Balıkçılar Burcu: Şehrin en güzel manzaralarının bu noktadan yakalayabiliyorsunuz. Şehrin savunmasında önemli başarılar gösteren balıkçılar loncasını onurlandırmak için20. yy da inşa edilmiştir. Balıkçılar burcunu da tamamlayıp Macar Ulusal Galerisin arka tarafında ok atabileceğiniz bir bölüm bulunmakta. Tepenin çıktığımız yönün diğer tarafından aşağıya iniyoruz.








Köprüden peşte tarafına geçip otelimize gidip biraz dinleniyoruz. Daha sonra bisikletleri teslim etmek için Vaci Utca ya doğru ilerliyoruz.

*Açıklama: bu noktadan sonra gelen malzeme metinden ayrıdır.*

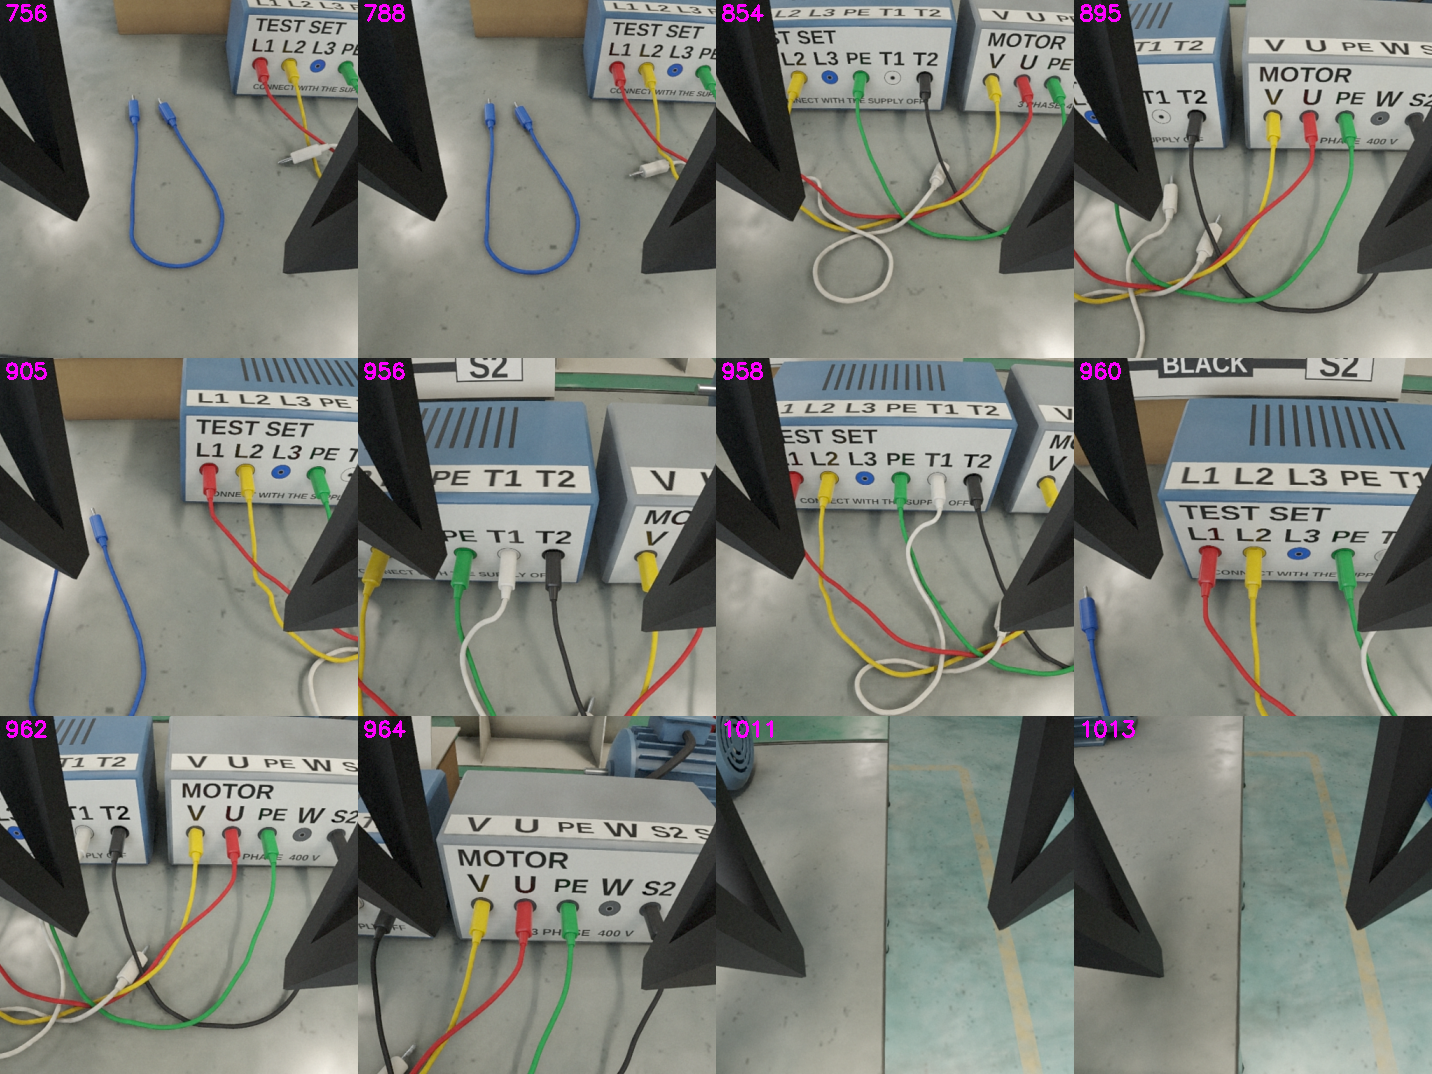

Bisikletleri teslim etmek için yine Vaci Utca da yer alan Anna Cafe'de güzel bir akşam yemeği yiyoruz. Tekrar Tuna kenarına inip nehir kenarında hareket eden 2 numaralı tramvayla geceyi noktalıyoruz.






6. Gün (14 Ekim 2013) Budapeşte-İstanbul

Uçağımız saat 9:45 de kalkacağından erken saatlerde otelimizden ayrılıp kırmızı hattan, mavi hatta binip otobüs durağına varıyoruz. (300 huf) Otobüs ede 450 huf varıp toplamda 1:30 saat civarı havaalanına ulaşıyoruz. 2 saate yakın bir yolculukla İstanbul a ulaşıyoruz.

En kısa zamanda yeni gezi yazılarında buluşmak dileğiyle.